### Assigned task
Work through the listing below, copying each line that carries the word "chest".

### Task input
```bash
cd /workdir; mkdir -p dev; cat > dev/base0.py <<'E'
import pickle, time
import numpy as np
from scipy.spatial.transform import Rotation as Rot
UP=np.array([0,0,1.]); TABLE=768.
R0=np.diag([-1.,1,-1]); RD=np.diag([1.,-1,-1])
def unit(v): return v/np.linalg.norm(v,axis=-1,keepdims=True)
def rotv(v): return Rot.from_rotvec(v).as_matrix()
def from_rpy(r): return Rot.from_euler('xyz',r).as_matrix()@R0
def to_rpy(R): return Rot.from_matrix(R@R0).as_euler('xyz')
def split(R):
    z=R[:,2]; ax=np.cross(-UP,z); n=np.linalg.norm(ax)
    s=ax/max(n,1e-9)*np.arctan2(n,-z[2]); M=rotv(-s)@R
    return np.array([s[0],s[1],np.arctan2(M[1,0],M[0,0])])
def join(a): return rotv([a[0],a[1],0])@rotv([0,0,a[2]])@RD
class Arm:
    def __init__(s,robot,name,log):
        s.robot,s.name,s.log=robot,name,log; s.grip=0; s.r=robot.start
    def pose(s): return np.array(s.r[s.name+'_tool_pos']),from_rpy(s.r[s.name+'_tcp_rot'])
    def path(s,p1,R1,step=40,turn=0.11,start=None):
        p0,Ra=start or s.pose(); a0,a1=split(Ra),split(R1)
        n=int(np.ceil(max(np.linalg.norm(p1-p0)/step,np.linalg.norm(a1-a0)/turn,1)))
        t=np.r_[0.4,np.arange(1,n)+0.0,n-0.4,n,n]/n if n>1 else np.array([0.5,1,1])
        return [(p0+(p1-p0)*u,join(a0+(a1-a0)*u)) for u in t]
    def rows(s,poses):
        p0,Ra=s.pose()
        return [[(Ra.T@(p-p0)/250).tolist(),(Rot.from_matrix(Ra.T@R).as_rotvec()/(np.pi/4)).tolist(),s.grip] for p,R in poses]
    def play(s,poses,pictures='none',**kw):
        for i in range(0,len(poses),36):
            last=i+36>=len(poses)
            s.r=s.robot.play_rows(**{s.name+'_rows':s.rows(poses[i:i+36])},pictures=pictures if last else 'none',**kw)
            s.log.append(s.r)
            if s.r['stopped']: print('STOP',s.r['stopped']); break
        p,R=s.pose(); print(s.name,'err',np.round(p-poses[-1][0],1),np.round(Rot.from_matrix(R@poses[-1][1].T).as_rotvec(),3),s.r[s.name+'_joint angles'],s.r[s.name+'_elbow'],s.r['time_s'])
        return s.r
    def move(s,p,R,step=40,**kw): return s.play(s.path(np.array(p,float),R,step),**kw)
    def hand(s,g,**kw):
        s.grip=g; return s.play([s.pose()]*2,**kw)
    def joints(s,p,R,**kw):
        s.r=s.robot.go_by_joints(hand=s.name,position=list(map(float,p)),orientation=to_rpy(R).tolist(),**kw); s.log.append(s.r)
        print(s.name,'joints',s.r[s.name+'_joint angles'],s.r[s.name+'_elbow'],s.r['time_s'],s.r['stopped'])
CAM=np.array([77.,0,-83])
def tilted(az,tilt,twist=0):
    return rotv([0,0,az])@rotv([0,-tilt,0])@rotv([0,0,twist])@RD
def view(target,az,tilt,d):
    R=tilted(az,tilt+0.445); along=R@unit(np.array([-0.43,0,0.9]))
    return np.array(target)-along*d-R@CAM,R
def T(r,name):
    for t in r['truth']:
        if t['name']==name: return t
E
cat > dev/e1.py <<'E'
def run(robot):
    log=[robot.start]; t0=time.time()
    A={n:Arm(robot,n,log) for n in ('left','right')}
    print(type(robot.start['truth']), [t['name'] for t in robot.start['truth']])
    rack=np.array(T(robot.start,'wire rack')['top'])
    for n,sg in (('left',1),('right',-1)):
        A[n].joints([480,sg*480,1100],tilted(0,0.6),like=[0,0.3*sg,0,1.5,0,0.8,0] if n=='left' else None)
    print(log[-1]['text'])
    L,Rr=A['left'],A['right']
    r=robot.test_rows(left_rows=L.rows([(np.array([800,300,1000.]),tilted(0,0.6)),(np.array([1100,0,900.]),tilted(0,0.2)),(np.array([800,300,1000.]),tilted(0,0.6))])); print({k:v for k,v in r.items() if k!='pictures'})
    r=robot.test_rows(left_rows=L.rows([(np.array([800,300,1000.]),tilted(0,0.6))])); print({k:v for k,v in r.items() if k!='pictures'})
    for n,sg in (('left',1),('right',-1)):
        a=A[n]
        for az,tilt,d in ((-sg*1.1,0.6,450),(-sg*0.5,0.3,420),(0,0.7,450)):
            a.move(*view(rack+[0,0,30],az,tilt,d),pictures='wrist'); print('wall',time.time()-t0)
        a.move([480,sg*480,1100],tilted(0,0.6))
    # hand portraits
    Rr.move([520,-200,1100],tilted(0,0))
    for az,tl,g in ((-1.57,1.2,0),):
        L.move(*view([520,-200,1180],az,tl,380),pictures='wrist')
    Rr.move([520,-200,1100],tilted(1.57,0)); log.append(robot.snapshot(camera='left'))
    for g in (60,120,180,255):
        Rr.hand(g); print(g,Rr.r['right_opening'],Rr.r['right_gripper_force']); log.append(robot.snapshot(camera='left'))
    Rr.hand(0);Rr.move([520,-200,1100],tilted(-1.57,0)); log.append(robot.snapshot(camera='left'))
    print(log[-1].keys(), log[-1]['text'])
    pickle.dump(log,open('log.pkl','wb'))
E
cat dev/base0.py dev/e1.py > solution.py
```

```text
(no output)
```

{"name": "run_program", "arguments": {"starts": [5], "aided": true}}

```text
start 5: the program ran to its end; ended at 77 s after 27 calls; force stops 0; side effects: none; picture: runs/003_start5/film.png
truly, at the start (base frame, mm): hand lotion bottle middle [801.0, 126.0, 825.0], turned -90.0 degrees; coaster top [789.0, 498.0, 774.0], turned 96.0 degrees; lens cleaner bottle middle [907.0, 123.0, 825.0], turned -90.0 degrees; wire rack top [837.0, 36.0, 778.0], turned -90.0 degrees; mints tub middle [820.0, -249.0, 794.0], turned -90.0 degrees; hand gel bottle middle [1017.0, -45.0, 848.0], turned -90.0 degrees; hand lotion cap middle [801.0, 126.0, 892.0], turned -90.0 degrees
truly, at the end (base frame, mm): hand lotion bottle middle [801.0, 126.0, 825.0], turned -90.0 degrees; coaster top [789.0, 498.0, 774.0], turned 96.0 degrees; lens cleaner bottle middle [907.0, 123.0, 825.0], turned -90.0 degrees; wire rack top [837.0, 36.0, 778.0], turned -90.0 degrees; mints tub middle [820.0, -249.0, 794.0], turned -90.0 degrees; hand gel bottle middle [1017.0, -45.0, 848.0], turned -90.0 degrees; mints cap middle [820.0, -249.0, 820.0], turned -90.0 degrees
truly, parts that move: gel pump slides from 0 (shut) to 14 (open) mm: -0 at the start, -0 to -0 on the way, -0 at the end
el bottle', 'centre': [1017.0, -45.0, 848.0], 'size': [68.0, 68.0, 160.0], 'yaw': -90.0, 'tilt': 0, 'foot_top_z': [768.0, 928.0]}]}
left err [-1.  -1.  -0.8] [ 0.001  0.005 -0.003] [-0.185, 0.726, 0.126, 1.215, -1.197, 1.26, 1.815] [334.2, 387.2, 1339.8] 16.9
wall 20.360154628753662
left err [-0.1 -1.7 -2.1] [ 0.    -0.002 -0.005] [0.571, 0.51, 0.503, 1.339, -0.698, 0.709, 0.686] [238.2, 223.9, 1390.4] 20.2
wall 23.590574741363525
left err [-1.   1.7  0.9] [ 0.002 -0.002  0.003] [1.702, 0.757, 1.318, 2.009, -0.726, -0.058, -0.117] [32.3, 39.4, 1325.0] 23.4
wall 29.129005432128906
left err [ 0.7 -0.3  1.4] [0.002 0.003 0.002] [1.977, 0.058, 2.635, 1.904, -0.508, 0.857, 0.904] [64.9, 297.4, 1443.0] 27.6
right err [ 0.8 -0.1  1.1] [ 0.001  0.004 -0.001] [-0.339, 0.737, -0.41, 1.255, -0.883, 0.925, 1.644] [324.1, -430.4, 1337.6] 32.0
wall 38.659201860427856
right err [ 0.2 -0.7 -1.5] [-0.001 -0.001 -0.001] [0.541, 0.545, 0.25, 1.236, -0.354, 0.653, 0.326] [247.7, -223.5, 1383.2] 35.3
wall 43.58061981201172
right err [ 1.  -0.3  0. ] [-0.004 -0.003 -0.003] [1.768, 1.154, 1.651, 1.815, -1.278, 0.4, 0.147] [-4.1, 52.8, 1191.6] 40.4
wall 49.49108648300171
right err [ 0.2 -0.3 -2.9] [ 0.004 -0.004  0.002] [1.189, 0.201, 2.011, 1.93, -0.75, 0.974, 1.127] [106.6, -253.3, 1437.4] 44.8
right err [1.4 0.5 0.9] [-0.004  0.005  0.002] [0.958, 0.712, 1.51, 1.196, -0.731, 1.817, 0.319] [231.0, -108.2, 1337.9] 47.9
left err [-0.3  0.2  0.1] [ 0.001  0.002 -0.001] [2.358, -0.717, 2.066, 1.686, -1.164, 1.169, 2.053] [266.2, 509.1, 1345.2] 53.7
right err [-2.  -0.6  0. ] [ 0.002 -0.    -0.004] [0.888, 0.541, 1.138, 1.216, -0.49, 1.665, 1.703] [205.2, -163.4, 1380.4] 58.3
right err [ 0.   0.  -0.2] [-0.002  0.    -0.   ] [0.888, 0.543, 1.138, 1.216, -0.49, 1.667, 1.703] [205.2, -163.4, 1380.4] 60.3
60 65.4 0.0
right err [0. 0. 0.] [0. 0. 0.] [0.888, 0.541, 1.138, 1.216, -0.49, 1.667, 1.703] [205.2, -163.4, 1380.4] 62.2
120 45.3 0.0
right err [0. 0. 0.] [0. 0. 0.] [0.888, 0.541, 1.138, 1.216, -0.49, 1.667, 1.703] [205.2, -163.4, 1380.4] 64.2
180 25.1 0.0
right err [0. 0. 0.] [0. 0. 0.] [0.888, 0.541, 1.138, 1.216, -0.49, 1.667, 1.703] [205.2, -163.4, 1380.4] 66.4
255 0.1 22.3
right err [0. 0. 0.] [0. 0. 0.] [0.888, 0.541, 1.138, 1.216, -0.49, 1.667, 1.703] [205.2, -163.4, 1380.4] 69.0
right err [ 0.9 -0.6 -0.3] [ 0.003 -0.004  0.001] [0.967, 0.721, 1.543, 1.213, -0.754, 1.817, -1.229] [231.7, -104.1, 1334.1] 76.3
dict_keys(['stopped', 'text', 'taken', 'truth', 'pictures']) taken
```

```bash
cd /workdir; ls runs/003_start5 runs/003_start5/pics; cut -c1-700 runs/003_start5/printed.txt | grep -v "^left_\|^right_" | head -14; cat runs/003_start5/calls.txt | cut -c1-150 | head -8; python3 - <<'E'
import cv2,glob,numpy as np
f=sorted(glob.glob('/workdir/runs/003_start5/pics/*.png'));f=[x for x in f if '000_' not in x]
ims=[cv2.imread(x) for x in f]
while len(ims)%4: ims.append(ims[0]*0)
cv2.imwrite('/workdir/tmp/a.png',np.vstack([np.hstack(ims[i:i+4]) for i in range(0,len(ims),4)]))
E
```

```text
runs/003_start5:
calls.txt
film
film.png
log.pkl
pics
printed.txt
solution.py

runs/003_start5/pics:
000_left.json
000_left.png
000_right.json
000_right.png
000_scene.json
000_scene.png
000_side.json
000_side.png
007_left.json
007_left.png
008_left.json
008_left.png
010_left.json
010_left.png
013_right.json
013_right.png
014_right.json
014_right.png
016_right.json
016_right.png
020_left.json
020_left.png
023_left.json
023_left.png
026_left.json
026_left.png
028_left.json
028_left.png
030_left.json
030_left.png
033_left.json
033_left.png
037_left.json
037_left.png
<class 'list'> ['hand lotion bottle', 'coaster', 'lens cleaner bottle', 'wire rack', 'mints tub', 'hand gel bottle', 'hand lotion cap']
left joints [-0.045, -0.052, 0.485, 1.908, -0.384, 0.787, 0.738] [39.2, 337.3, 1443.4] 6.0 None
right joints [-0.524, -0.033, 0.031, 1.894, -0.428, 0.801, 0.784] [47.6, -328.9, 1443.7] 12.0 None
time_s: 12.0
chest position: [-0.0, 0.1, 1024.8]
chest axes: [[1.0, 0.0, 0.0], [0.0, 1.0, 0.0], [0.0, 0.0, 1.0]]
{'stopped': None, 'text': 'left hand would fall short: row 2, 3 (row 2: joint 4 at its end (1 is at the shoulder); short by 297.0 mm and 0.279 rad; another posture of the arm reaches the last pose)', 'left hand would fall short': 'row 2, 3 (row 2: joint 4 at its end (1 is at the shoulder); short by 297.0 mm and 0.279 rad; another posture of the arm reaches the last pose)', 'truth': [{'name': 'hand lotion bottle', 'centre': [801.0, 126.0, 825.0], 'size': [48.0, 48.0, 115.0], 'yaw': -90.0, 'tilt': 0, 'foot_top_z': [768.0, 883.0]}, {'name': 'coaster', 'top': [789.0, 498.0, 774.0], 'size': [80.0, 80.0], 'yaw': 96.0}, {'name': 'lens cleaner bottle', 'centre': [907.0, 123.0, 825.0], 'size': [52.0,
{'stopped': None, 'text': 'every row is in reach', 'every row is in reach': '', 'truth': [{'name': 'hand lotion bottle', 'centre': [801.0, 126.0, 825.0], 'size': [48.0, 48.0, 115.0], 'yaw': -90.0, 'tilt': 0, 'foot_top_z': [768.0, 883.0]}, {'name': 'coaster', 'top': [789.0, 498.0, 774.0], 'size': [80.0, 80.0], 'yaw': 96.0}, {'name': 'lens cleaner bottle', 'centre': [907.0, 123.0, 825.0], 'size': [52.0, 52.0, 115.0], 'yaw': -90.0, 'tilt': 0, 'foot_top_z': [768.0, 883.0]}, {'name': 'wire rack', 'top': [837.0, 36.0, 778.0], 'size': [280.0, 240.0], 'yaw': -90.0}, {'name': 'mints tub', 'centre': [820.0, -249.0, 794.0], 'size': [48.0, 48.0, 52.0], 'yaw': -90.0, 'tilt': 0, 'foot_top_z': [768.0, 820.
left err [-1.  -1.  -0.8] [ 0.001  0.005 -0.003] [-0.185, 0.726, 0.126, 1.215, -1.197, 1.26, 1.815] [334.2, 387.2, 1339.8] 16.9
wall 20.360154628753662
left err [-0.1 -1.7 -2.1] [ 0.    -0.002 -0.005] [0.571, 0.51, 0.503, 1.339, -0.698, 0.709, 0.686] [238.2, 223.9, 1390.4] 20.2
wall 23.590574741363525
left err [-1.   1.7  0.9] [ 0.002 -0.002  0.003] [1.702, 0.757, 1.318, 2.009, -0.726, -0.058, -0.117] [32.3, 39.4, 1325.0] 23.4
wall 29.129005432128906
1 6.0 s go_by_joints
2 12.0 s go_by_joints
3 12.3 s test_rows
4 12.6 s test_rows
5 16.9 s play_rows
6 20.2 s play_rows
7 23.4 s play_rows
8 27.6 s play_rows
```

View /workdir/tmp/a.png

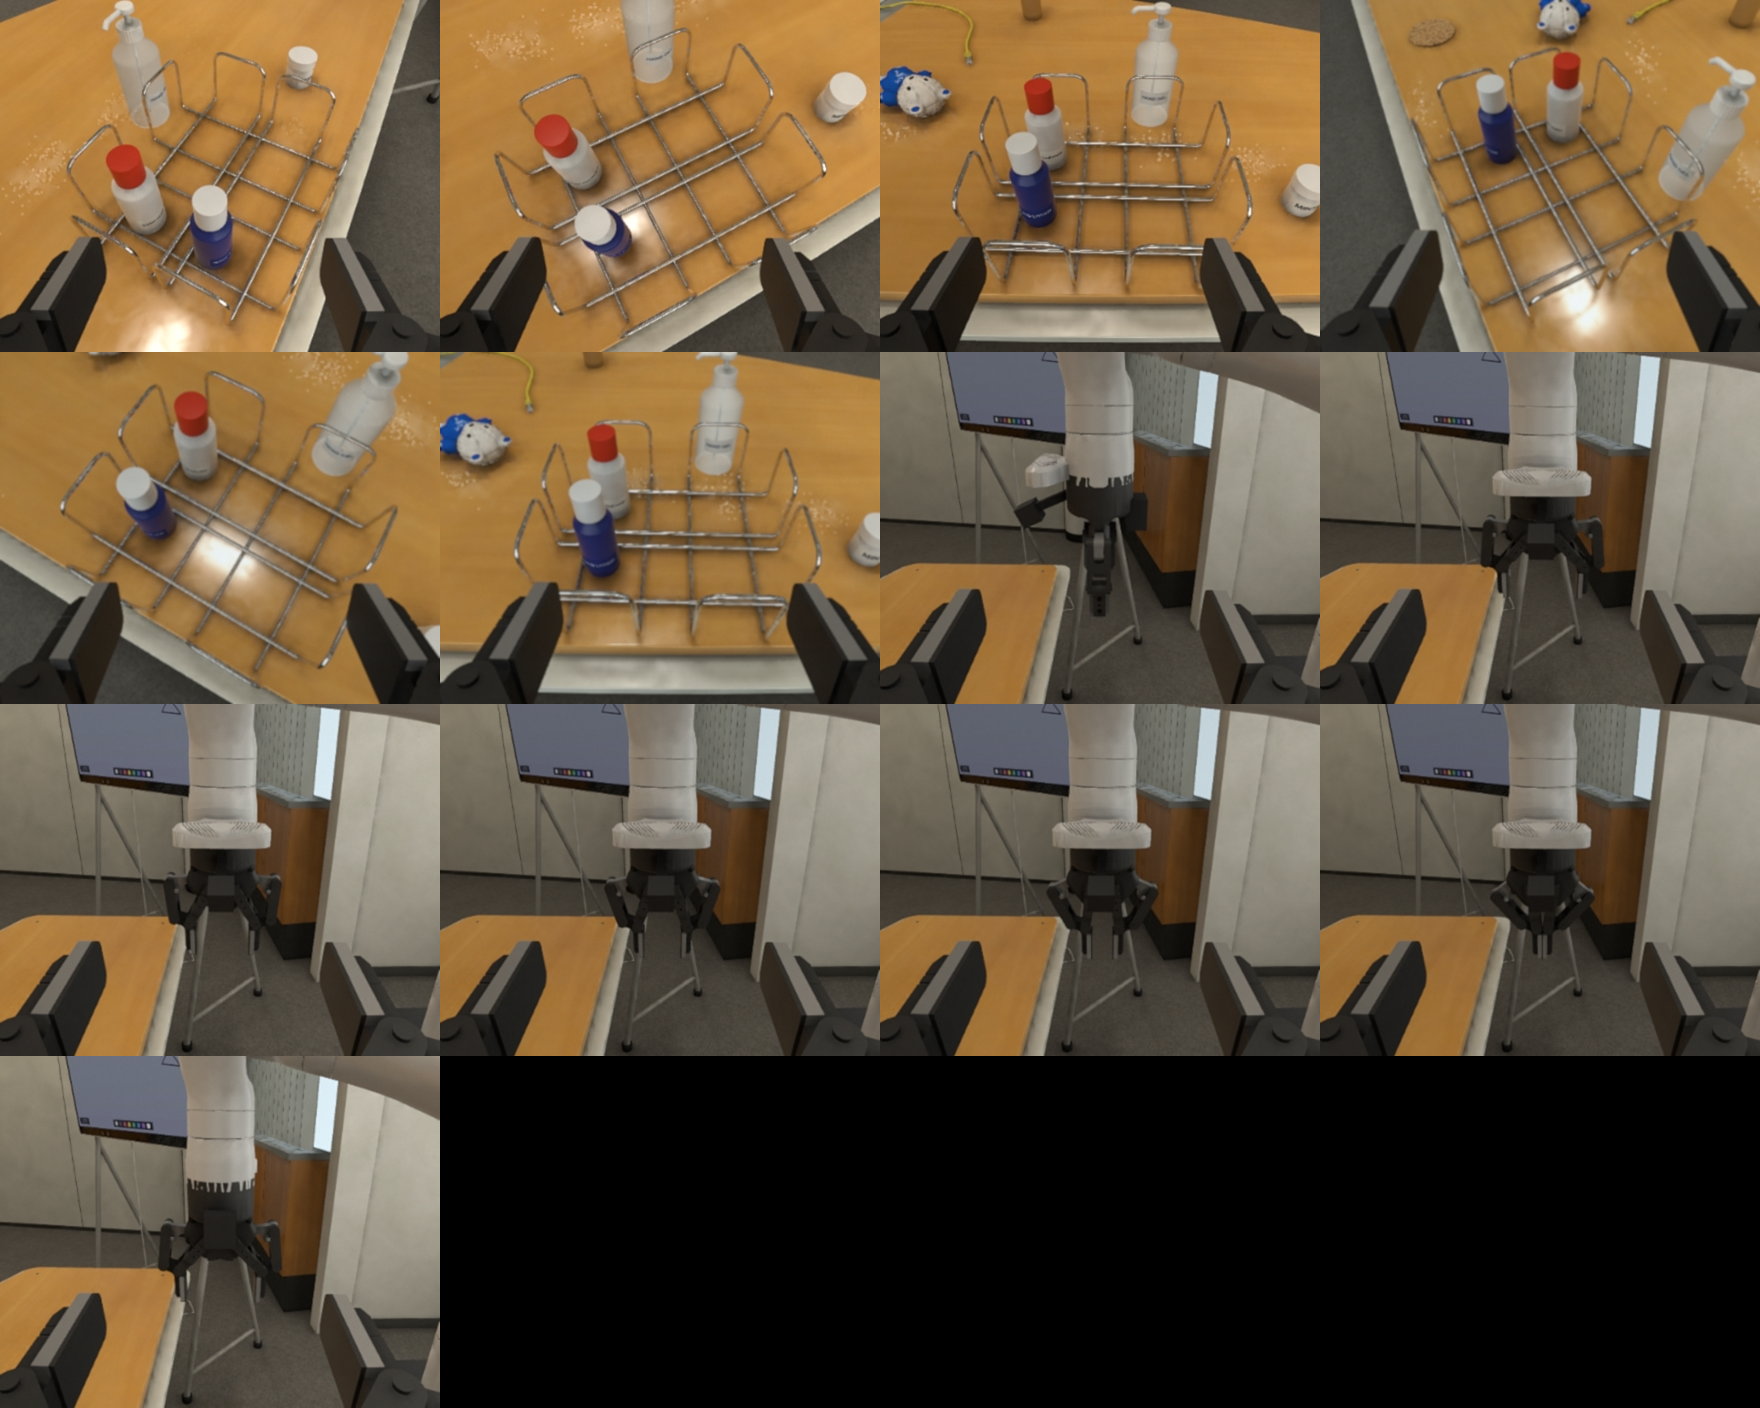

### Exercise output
chest position: [-0.0, 0.1, 1024.8]
chest axes: [[1.0, 0.0, 0.0], [0.0, 1.0, 0.0], [0.0, 0.0, 1.0]]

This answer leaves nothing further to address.